И так стало — свет луны перешел с песка на прибой, и в этом движении прожекторного небесного света так ясно ощутилось взаимное движение земли и луны — двух начал. И так уж мне не хотелось говорить о взаимоотношениях мужа и жены — об этой почти единственной теме всех жен, что я стал уводить мою милую в разговор о мифологии, о языческой вере в мужское начало света и дождя и в женское начало земли, ждущей этого света и дождя. Но ничего не вышло — моя возлюбленная все-таки вынудила меня говорить о семейном ее положении. Ставя ее на место своей жены, я думал, что точно так же и своей жене мне ничего не доказать. Логика ее рассуждений была чисто женская. Например:
— Я не вижу в нем опоры, я не вижу в нем друга. Раньше он был другой.

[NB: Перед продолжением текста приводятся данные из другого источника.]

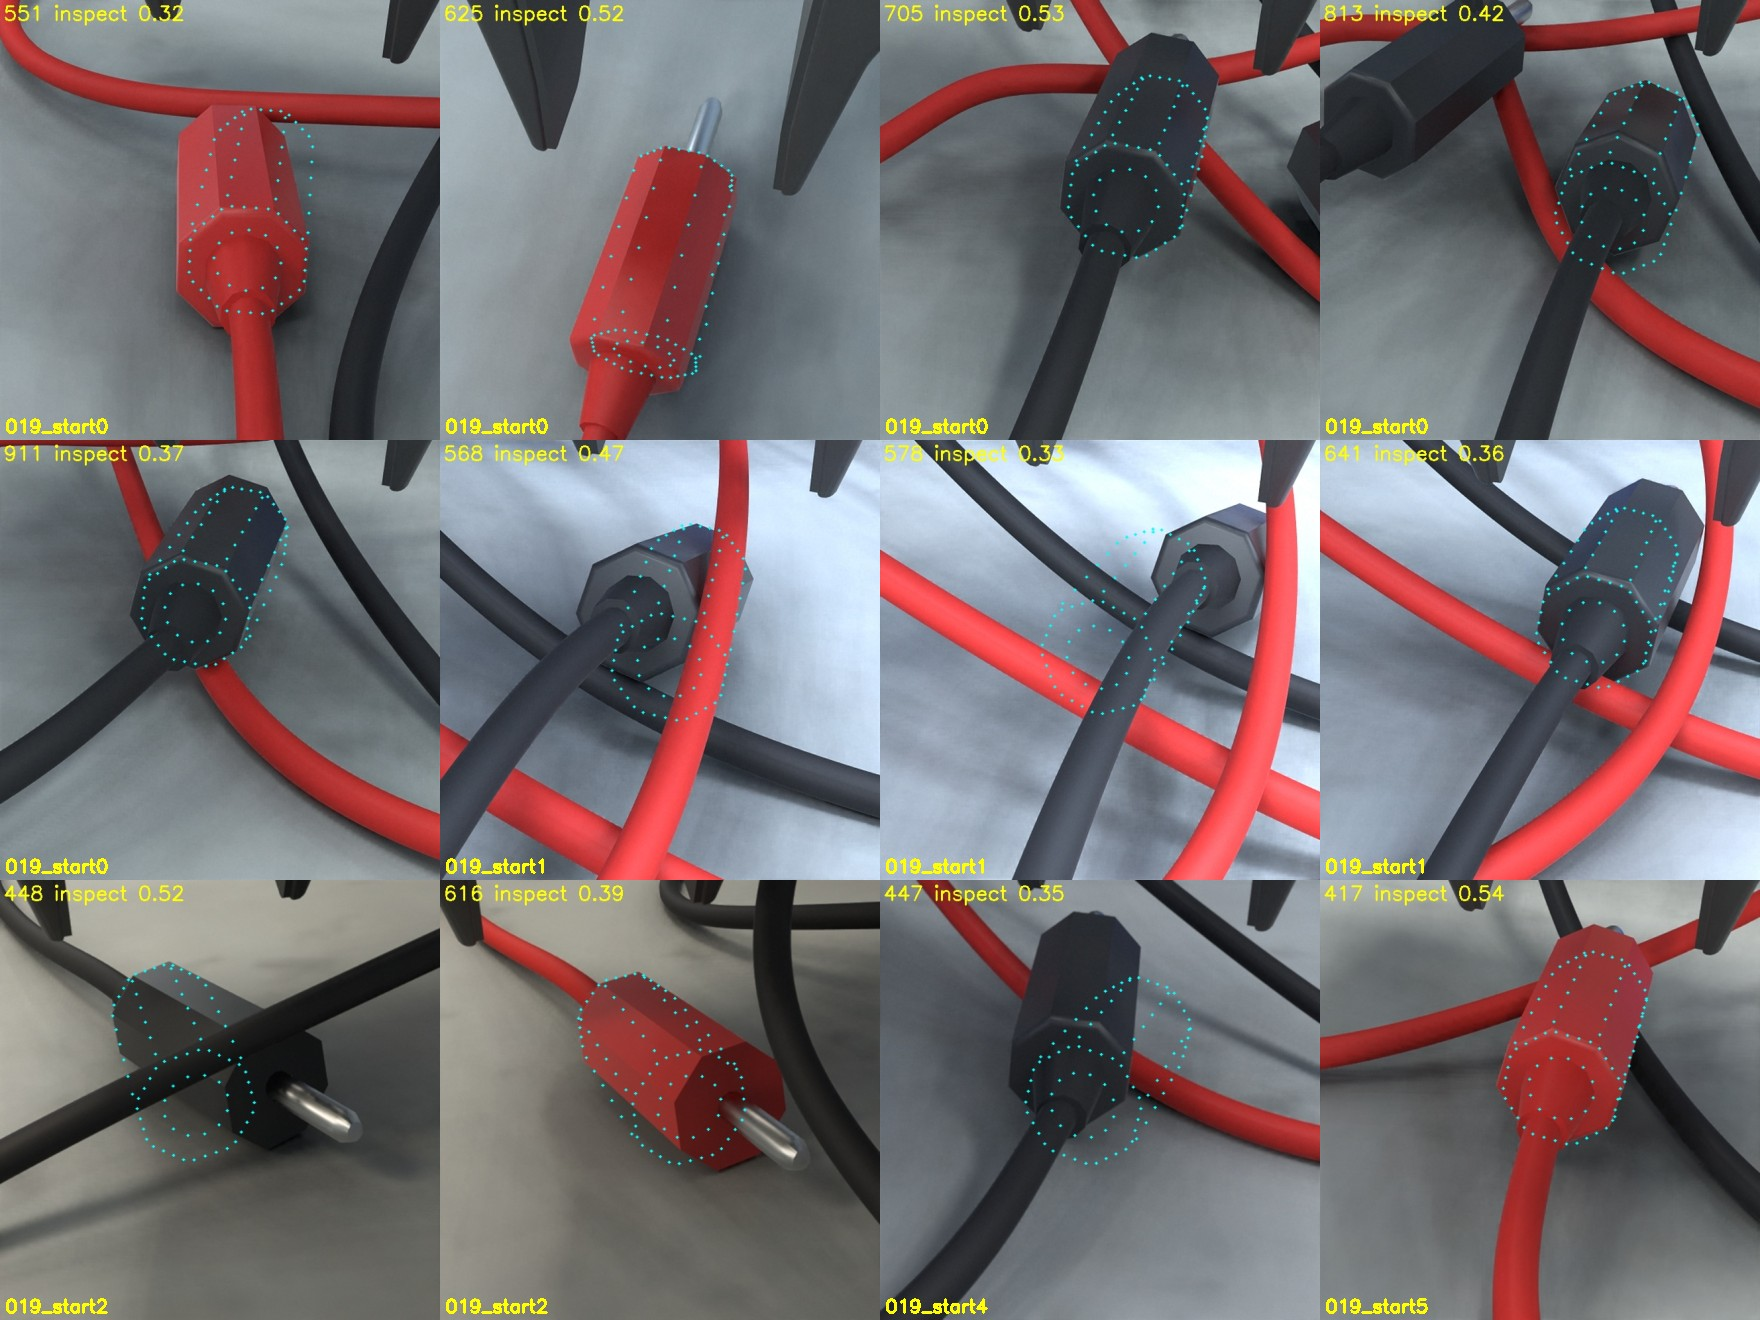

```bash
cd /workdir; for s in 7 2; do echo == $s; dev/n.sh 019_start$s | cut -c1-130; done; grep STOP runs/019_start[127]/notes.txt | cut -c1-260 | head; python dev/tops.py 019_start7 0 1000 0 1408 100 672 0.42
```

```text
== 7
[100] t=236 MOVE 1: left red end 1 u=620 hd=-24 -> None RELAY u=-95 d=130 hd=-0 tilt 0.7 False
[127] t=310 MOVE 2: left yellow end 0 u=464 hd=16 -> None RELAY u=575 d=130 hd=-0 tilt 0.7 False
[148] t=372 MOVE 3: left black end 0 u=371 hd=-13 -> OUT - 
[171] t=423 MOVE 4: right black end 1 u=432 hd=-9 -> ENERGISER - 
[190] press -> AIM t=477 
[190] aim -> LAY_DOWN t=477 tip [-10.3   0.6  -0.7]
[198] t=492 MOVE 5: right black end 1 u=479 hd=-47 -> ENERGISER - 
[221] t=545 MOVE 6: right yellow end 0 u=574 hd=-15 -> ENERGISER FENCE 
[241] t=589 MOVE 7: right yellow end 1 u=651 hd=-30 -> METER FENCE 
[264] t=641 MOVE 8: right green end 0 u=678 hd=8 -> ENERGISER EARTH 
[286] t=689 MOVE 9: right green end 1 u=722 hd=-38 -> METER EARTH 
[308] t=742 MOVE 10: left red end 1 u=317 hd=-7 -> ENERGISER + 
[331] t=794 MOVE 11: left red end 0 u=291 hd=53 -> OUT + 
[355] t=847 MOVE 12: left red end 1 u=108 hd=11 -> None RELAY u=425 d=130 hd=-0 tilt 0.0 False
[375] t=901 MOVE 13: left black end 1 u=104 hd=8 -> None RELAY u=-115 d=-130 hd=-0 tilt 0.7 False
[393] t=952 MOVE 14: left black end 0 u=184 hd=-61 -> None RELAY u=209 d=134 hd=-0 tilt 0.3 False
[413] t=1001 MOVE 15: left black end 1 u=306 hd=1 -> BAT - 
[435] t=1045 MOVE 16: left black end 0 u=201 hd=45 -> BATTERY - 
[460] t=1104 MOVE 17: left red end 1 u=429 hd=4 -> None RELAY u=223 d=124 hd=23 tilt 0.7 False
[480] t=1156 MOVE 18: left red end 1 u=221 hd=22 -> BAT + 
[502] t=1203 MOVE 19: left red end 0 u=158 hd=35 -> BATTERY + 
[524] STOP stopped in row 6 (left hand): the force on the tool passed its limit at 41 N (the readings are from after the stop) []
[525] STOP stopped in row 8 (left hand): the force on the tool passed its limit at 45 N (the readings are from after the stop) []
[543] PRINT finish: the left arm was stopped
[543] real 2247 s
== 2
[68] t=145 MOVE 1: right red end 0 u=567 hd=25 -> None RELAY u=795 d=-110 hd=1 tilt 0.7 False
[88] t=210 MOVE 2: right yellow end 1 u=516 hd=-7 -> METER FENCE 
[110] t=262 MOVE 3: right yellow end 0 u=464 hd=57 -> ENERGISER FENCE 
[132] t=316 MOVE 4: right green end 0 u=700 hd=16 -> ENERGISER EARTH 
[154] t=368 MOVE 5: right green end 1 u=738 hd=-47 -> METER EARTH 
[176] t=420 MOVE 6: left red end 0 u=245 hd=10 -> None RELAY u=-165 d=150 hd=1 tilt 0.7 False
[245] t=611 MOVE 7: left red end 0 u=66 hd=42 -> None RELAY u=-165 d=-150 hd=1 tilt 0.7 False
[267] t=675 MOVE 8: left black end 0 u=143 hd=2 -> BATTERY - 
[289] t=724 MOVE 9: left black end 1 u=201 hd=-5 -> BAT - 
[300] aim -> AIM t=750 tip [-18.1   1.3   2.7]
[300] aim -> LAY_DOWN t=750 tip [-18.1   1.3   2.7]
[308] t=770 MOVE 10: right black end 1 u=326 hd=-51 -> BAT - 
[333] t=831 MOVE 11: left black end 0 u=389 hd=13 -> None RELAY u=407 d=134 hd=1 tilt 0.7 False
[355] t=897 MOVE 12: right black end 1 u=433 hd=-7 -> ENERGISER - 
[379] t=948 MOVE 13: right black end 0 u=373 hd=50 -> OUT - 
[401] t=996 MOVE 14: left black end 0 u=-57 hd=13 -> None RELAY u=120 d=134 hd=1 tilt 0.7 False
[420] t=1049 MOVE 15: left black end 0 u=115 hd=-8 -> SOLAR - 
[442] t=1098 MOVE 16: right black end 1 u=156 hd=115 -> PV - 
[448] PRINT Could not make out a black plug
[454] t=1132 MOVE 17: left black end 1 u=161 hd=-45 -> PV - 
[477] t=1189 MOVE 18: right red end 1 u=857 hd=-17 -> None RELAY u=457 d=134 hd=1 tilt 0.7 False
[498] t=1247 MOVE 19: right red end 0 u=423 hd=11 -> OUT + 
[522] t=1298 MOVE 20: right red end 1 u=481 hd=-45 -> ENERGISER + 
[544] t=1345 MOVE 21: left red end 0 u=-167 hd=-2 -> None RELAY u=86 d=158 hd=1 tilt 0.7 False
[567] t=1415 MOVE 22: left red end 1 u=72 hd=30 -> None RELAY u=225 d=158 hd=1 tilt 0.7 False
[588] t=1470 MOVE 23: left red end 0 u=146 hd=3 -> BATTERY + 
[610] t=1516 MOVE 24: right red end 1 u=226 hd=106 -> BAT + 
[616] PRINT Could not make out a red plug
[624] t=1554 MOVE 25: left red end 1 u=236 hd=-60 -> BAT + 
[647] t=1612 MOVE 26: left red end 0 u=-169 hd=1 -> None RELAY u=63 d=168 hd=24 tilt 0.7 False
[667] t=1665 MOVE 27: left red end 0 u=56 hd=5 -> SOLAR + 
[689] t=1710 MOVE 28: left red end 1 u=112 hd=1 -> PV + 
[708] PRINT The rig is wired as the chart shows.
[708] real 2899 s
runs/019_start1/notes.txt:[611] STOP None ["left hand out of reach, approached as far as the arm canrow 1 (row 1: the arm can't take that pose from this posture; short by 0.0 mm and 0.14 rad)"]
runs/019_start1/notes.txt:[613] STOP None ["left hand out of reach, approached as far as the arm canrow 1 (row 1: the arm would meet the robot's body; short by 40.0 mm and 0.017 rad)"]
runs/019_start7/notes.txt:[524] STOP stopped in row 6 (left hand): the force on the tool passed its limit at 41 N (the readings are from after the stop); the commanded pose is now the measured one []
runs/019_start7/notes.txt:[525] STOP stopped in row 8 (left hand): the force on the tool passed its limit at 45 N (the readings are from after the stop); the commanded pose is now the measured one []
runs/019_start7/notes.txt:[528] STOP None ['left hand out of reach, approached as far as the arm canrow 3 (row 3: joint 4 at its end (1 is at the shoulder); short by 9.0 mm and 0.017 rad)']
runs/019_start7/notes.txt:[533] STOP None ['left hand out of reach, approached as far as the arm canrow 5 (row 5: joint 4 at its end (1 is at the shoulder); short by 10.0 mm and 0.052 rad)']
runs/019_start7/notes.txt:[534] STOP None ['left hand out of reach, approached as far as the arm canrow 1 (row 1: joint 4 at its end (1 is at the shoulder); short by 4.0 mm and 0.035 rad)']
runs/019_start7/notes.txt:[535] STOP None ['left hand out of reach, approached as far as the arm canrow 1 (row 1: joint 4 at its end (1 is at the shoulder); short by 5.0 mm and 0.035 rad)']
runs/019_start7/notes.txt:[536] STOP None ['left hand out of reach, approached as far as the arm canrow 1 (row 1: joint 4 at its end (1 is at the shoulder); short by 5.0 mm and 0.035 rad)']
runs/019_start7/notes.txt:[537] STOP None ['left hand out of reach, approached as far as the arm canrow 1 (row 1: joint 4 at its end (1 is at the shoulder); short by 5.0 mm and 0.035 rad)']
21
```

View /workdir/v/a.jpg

Такие фразы она говорила постоянно. Как будто выдержать высокую ноту запетой любви дано всем. Дано, будем честными, но не тем, кому дано другое. Я отвечал в том смысле, что мужчина и работа должны быть синонимами. Мужчина немыслим без общения со своими единодумцами. Работа, если она всерьез, если она угадана как приказ развития природной одаренности, никогда не позволит сжечь жизнь в разгуле или запоях. В это она не могла поверить, не могла простить мужу пустячной выпивки, например, терпеть не могла его знакомств.